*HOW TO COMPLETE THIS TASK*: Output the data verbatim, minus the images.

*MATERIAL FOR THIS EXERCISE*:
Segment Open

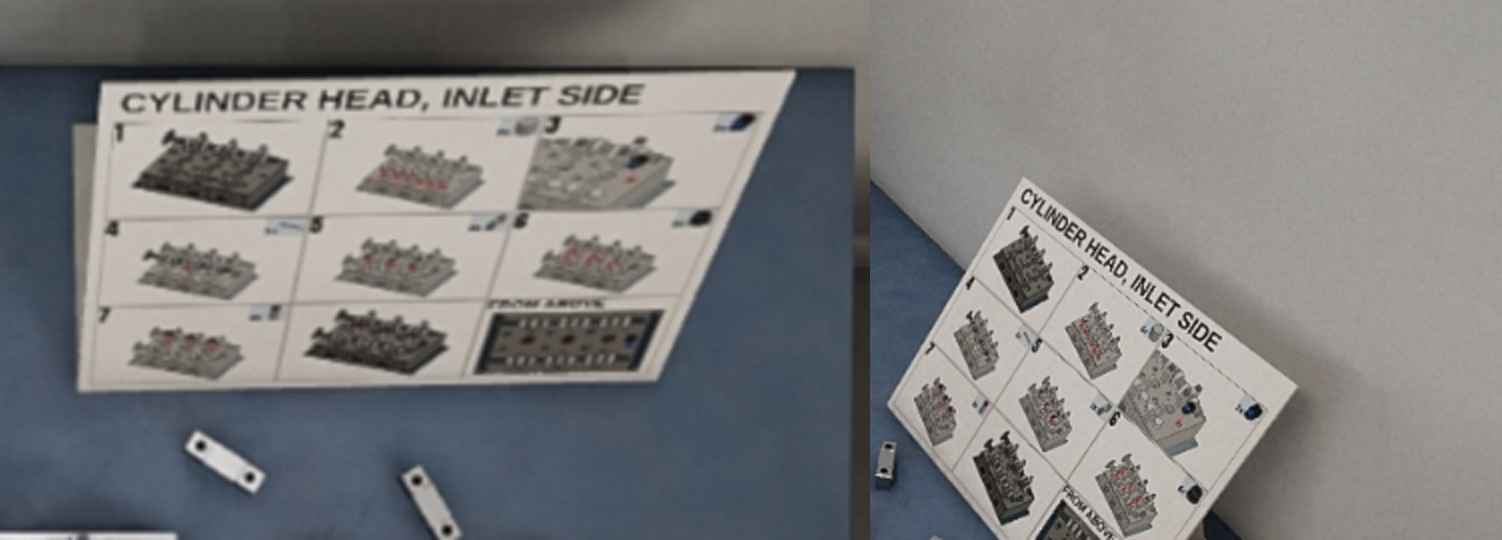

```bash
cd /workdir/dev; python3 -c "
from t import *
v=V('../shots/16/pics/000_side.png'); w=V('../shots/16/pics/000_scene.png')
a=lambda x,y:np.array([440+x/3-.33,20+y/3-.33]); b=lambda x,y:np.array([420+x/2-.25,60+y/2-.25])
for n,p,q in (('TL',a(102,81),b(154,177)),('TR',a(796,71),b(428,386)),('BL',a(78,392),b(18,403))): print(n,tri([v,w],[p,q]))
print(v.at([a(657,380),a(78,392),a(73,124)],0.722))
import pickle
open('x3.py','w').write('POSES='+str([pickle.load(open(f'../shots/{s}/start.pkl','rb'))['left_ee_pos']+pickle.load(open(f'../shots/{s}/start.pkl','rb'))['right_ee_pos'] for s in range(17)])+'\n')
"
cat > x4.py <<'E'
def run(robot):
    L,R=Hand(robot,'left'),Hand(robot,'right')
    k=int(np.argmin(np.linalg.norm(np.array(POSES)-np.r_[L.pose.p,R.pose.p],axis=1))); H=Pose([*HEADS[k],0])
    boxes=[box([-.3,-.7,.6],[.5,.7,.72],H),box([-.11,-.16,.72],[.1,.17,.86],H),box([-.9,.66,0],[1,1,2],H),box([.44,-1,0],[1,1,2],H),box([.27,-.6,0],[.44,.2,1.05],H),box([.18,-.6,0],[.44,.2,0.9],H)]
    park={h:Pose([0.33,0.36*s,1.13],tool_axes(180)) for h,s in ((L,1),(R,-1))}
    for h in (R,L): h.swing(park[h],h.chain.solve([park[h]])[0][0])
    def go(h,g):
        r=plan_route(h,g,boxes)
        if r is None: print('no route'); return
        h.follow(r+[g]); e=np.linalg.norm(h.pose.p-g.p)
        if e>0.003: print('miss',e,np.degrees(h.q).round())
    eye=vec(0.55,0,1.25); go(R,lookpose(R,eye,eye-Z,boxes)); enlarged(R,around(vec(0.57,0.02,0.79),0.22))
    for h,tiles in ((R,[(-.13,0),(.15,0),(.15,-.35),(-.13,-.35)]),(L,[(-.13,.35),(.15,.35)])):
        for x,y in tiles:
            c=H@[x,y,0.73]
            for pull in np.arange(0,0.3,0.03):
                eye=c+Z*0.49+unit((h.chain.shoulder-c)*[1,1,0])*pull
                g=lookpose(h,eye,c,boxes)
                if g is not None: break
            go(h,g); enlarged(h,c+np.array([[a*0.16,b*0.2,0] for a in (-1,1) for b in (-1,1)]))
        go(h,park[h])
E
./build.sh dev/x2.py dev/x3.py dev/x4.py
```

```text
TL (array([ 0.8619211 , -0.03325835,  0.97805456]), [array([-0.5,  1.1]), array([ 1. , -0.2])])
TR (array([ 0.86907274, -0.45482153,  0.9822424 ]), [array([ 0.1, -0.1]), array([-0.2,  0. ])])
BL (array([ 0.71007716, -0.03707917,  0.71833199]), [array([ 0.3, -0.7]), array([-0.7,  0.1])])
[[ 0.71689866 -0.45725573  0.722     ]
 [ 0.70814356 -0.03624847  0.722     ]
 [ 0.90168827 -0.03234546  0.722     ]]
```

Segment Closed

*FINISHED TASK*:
```bash
cd /workdir/dev; python3 -c "
from t import *
v=V('../shots/16/pics/000_side.png'); w=V('../shots/16/pics/000_scene.png')
a=lambda x,y:np.array([440+x/3-.33,20+y/3-.33]); b=lambda x,y:np.array([420+x/2-.25,60+y/2-.25])
for n,p,q in (('TL',a(102,81),b(154,177)),('TR',a(796,71),b(428,386)),('BL',a(78,392),b(18,403))): print(n,tri([v,w],[p,q]))
print(v.at([a(657,380),a(78,392),a(73,124)],0.722))
import pickle
open('x3.py','w').write('POSES='+str([pickle.load(open(f'../shots/{s}/start.pkl','rb'))['left_ee_pos']+pickle.load(open(f'../shots/{s}/start.pkl','rb'))['right_ee_pos'] for s in range(17)])+'\n')
"
cat > x4.py <<'E'
def run(robot):
    L,R=Hand(robot,'left'),Hand(robot,'right')
    k=int(np.argmin(np.linalg.norm(np.array(POSES)-np.r_[L.pose.p,R.pose.p],axis=1))); H=Pose([*HEADS[k],0])
    boxes=[box([-.3,-.7,.6],[.5,.7,.72],H),box([-.11,-.16,.72],[.1,.17,.86],H),box([-.9,.66,0],[1,1,2],H),box([.44,-1,0],[1,1,2],H),box([.27,-.6,0],[.44,.2,1.05],H),box([.18,-.6,0],[.44,.2,0.9],H)]
    park={h:Pose([0.33,0.36*s,1.13],tool_axes(180)) for h,s in ((L,1),(R,-1))}
    for h in (R,L): h.swing(park[h],h.chain.solve([park[h]])[0][0])
    def go(h,g):
        r=plan_route(h,g,boxes)
        if r is None: print('no route'); return
        h.follow(r+[g]); e=np.linalg.norm(h.pose.p-g.p)
        if e>0.003: print('miss',e,np.degrees(h.q).round())
    eye=vec(0.55,0,1.25); go(R,lookpose(R,eye,eye-Z,boxes)); enlarged(R,around(vec(0.57,0.02,0.79),0.22))
    for h,tiles in ((R,[(-.13,0),(.15,0),(.15,-.35),(-.13,-.35)]),(L,[(-.13,.35),(.15,.35)])):
        for x,y in tiles:
            c=H@[x,y,0.73]
            for pull in np.arange(0,0.3,0.03):
                eye=c+Z*0.49+unit((h.chain.shoulder-c)*[1,1,0])*pull
                g=lookpose(h,eye,c,boxes)
                if g is not None: break
            go(h,g); enlarged(h,c+np.array([[a*0.16,b*0.2,0] for a in (-1,1) for b in (-1,1)]))
        go(h,park[h])
E
./build.sh dev/x2.py dev/x3.py dev/x4.py
```

```text
TL (array([ 0.8619211 , -0.03325835,  0.97805456]), [array([-0.5,  1.1]), array([ 1. , -0.2])])
TR (array([ 0.86907274, -0.45482153,  0.9822424 ]), [array([ 0.1, -0.1]), array([-0.2,  0. ])])
BL (array([ 0.71007716, -0.03707917,  0.71833199]), [array([ 0.3, -0.7]), array([-0.7,  0.1])])
[[ 0.71689866 -0.45725573  0.722     ]
 [ 0.70814356 -0.03624847  0.722     ]
 [ 0.90168827 -0.03234546  0.722     ]]
```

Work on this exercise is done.